In the stock market, a successful investment requires a good balance between profits and risks. Based on the learning to rank paradigm, stock recommendation has been widely studied in quantitative finance to recommend stocks with higher return ratios for investors. Despite the efforts to make profits, many existing recommendation approaches still have some limitations in risk control, which may lead to intolerable paper losses in practical stock investing. To effectively reduce risks, we draw inspiration from adversarial learning and propose a novel Split Variational Adversarial Training (SVAT) method for risk-aware stock recommendation.

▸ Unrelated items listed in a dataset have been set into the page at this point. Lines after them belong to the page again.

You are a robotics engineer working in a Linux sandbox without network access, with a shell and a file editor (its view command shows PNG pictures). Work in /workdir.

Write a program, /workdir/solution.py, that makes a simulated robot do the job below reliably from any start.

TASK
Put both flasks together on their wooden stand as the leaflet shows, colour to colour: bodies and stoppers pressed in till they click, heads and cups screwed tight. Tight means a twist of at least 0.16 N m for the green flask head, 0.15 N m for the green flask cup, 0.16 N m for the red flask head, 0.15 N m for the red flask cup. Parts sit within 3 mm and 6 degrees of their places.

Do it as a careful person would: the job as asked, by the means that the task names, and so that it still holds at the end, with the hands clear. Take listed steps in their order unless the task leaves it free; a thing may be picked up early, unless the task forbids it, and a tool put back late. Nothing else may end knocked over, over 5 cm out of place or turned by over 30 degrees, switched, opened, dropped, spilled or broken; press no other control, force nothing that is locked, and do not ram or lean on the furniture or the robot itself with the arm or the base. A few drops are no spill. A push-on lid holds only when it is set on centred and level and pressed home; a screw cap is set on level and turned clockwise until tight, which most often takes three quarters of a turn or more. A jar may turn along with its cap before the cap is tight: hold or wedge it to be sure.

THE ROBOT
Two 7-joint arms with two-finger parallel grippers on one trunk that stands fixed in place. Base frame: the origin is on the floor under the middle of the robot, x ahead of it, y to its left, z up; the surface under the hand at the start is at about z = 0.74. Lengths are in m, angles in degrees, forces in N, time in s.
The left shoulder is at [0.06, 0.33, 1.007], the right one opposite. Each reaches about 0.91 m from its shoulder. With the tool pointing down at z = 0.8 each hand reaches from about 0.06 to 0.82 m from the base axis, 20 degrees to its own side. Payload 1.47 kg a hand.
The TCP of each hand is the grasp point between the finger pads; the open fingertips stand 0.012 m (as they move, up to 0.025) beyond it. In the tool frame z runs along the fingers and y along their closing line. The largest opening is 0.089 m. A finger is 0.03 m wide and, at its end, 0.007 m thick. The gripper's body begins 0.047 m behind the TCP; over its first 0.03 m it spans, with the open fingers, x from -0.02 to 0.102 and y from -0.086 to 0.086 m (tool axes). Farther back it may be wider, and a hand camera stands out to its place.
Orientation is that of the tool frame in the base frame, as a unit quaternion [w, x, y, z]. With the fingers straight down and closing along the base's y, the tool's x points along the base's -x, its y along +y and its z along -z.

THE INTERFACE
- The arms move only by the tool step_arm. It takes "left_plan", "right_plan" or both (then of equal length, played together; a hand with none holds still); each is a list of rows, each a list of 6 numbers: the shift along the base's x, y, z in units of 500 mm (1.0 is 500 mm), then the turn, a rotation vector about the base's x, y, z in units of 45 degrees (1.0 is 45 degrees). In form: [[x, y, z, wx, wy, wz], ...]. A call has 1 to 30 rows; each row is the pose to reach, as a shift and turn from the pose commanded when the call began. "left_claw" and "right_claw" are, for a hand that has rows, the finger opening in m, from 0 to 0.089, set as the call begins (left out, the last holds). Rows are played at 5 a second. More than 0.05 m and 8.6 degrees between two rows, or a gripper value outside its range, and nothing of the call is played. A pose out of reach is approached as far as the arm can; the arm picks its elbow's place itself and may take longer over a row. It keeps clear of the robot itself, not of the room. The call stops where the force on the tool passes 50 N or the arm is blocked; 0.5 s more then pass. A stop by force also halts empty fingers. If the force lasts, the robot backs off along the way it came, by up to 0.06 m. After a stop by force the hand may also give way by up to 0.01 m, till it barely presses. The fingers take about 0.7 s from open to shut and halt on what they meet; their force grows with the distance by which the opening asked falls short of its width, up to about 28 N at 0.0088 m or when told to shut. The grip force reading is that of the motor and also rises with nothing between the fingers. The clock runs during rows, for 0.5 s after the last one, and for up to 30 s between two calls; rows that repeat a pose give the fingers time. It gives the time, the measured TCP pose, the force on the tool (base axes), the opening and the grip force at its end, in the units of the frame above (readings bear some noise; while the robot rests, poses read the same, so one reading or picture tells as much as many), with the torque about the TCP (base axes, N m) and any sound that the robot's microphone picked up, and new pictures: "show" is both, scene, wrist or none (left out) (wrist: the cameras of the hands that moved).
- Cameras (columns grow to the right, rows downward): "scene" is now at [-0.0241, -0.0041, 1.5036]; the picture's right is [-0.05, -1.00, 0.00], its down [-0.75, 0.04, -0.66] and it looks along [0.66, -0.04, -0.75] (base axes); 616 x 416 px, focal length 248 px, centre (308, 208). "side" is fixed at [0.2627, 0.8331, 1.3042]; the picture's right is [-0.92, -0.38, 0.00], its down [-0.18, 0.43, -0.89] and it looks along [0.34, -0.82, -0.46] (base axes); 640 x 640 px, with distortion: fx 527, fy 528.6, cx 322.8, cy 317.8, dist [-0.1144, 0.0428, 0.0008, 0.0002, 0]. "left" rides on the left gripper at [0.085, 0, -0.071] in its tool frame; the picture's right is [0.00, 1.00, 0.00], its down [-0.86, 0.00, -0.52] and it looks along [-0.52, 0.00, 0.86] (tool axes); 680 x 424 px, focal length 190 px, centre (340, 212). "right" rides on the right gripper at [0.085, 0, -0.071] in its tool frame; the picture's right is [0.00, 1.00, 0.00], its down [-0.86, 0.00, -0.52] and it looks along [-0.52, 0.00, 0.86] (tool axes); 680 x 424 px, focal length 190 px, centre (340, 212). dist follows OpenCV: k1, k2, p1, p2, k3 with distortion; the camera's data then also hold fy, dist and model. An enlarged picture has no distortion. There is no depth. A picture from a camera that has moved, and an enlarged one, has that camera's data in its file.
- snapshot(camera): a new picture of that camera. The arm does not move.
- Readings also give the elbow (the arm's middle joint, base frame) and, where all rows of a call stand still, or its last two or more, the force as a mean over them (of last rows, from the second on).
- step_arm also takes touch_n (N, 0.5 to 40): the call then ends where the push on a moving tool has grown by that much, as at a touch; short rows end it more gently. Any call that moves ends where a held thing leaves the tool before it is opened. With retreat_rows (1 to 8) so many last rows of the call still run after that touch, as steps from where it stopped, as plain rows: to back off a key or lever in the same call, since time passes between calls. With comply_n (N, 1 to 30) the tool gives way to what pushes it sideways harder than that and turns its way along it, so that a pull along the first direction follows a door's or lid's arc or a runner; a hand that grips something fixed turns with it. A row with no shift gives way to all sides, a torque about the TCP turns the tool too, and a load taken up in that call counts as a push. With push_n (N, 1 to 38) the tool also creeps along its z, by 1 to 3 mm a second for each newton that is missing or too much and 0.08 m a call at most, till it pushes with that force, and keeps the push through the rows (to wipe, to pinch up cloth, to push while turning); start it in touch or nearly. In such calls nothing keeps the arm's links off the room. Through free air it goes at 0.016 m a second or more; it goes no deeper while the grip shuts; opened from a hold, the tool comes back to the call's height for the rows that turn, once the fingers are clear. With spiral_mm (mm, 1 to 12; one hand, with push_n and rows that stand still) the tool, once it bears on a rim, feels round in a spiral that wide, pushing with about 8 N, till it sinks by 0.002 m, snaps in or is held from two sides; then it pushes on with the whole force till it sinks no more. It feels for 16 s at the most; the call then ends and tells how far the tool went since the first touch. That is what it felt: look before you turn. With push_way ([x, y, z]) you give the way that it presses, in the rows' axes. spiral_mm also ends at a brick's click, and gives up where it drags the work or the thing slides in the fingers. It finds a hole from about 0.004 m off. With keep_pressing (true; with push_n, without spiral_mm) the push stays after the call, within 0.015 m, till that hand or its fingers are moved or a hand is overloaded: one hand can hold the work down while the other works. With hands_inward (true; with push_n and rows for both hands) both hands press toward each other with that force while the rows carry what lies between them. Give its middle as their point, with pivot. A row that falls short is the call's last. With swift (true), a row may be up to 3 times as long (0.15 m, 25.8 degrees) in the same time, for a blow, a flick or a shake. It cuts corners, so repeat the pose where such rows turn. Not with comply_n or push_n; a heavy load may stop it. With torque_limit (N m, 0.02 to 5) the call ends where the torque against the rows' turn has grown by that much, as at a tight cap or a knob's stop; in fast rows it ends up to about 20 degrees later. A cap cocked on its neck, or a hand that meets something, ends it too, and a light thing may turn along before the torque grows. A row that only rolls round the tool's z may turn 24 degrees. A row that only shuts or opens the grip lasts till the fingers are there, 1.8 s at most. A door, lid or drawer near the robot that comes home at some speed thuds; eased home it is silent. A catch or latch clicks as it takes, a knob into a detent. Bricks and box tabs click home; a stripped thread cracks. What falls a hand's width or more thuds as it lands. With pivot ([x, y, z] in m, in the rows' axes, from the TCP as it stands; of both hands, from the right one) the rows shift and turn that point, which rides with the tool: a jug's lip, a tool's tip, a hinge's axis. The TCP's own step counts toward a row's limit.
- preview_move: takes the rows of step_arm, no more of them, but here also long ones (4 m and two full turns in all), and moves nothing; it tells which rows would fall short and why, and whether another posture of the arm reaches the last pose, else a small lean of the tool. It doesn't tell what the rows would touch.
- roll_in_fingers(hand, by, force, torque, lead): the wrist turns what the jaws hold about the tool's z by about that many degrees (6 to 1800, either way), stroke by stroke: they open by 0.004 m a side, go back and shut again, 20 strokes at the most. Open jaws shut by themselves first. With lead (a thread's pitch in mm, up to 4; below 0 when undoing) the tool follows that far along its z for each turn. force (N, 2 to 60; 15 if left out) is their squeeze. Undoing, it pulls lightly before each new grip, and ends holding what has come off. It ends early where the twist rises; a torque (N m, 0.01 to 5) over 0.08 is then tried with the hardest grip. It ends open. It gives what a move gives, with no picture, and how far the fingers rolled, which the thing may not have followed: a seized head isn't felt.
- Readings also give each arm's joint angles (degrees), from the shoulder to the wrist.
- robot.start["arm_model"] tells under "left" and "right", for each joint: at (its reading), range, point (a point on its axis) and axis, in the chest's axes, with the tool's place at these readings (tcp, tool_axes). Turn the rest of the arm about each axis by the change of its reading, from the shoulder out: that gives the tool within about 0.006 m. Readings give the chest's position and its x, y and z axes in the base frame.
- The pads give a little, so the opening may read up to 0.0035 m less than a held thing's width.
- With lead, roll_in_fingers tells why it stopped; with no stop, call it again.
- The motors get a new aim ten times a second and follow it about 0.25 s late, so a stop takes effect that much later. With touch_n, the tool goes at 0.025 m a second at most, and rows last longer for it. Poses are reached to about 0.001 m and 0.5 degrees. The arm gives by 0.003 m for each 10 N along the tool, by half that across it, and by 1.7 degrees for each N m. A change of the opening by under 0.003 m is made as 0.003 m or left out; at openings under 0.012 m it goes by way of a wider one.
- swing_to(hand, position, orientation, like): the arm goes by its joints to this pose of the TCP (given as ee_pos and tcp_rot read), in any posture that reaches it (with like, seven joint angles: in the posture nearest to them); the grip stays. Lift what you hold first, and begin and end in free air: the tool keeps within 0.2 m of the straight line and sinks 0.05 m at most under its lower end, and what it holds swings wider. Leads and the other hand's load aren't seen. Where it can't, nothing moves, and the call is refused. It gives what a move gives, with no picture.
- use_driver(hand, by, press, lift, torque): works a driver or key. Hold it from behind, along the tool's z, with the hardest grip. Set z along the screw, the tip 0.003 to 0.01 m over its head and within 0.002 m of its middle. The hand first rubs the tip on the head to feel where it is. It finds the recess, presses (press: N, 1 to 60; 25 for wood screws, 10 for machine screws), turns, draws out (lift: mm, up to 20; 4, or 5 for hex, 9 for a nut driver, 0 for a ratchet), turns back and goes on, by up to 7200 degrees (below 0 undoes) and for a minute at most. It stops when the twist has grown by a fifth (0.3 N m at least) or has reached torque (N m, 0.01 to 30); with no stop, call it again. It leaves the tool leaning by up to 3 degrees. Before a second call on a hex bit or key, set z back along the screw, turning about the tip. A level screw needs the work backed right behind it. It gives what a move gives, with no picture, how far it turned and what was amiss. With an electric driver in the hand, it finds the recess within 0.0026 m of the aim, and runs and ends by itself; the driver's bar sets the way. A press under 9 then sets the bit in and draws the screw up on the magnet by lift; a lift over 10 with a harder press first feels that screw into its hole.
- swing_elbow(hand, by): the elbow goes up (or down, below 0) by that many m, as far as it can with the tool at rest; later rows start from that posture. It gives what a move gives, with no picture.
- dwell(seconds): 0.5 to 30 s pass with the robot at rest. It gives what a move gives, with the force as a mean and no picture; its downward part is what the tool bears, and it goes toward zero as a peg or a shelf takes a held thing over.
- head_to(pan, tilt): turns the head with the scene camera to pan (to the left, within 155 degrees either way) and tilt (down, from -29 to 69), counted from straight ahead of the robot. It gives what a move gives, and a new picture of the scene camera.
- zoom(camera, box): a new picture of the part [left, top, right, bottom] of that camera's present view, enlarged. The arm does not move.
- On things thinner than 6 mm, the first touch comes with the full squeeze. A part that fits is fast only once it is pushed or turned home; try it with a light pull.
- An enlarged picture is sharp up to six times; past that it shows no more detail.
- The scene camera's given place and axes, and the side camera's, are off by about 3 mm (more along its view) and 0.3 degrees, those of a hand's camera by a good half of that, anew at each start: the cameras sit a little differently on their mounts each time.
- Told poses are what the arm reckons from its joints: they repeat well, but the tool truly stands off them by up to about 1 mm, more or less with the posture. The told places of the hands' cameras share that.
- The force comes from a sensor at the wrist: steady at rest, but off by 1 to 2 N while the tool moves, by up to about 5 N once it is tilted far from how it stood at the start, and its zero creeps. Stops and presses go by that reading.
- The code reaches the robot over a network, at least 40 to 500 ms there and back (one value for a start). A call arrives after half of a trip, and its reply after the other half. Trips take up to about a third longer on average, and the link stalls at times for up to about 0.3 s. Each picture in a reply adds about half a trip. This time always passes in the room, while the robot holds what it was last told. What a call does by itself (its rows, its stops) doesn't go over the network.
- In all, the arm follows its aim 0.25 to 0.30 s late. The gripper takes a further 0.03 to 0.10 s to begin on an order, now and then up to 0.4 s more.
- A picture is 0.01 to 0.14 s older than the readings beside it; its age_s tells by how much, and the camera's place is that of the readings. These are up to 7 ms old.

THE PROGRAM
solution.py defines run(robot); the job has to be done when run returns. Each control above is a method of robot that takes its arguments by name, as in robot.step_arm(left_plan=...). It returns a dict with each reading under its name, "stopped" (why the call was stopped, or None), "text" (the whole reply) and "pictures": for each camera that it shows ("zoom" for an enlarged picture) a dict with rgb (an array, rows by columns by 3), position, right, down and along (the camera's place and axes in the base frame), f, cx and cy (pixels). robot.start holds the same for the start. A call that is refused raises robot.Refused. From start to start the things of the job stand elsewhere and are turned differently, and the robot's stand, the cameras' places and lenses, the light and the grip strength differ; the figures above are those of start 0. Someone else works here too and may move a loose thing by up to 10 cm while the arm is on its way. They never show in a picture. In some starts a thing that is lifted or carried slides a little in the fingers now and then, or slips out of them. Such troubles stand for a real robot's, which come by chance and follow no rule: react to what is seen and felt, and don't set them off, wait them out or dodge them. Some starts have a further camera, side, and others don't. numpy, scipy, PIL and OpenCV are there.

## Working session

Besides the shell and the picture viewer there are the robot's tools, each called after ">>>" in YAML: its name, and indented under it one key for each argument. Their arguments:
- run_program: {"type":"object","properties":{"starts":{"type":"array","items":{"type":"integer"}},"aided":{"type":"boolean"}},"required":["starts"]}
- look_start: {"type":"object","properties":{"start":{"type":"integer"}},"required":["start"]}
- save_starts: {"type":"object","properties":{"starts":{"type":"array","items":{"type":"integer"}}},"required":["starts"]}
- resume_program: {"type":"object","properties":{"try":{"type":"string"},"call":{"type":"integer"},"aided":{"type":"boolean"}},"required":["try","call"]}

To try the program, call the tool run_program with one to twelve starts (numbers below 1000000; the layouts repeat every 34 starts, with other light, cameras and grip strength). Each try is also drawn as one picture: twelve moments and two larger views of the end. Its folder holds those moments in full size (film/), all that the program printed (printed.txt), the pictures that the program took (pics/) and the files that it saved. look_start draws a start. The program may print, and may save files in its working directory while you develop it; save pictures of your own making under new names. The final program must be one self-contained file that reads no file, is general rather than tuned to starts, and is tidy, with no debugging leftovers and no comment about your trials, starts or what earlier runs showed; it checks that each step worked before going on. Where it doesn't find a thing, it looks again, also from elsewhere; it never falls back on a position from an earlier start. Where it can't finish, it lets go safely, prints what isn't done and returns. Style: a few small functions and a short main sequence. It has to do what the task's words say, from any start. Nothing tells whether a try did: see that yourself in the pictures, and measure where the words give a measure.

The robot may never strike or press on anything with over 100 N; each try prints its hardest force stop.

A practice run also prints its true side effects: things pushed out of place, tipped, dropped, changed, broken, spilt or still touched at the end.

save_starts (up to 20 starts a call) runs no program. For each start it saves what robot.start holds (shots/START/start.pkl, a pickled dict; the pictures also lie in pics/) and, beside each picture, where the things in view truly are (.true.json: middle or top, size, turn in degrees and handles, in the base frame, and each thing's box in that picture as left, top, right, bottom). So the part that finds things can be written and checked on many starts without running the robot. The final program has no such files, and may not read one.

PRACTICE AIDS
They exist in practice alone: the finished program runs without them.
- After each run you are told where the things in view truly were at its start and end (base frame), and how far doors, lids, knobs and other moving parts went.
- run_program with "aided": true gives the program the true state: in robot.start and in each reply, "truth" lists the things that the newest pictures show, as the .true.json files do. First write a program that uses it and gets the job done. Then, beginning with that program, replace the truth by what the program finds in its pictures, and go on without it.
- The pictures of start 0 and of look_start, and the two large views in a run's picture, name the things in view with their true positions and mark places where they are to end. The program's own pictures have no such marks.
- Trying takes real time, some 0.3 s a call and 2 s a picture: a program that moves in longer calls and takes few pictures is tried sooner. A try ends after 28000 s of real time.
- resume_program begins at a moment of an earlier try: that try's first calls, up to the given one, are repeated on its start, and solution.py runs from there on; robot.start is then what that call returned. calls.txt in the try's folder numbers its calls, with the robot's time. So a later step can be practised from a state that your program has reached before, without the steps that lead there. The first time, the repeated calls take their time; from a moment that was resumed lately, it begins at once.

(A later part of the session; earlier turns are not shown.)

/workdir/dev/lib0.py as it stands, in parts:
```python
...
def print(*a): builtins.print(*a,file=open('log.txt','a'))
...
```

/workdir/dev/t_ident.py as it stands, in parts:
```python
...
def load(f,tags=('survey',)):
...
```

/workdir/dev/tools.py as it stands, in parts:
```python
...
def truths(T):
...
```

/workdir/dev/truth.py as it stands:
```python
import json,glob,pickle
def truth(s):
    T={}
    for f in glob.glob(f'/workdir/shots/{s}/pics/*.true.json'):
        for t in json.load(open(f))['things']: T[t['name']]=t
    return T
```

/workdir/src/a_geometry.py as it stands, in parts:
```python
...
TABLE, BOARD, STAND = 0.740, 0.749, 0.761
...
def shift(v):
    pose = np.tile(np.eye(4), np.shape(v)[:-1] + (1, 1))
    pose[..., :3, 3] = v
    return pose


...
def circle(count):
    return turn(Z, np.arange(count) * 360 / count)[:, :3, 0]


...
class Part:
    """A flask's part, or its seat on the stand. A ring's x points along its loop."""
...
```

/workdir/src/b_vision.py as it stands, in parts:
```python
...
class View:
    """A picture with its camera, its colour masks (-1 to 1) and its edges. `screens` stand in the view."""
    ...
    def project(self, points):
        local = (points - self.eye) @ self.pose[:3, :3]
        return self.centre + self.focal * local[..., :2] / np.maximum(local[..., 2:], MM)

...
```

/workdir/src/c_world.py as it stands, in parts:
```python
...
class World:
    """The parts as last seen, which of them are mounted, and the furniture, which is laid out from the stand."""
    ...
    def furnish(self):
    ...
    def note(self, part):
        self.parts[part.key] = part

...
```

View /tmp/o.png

Essentially, SVAT encourages the stock model to be sensitive to adversarial perturbations of risky stock examples and enhances the model's risk awareness by learning from perturbations. To generate representative adversarial examples as risk indicators, we devise a variational perturbation generator to model diverse risk factors. Particularly, the variational architecture enables our method to provide a rough risk quantification for investors, showing an additional advantage of interpretability. Experiments on several real-world stock market datasets demonstrate the superiority of our SVAT method. By lowering the volatility of the stock recommendation model, SVAT effectively reduces investment risks and outperforms state-of-the-art baselines by more than 30% in terms of risk-adjusted profits. All the experimental data and source code are available at https://drive.google.com/drive/folders/14AdM7WENEvIp5x5bV3zV_i4Aev21C9g6?usp=sharing.

Suggested Citation

  • Jiezhu Cheng & Kaizhu Huang & Zibin Zheng, 2023. "Can Perturbations Help Reduce Investment Risks? Risk-Aware Stock Recommendation via Split Variational Adversarial Training," Papers 2304.11043, arXiv.org, revised Jan 2024.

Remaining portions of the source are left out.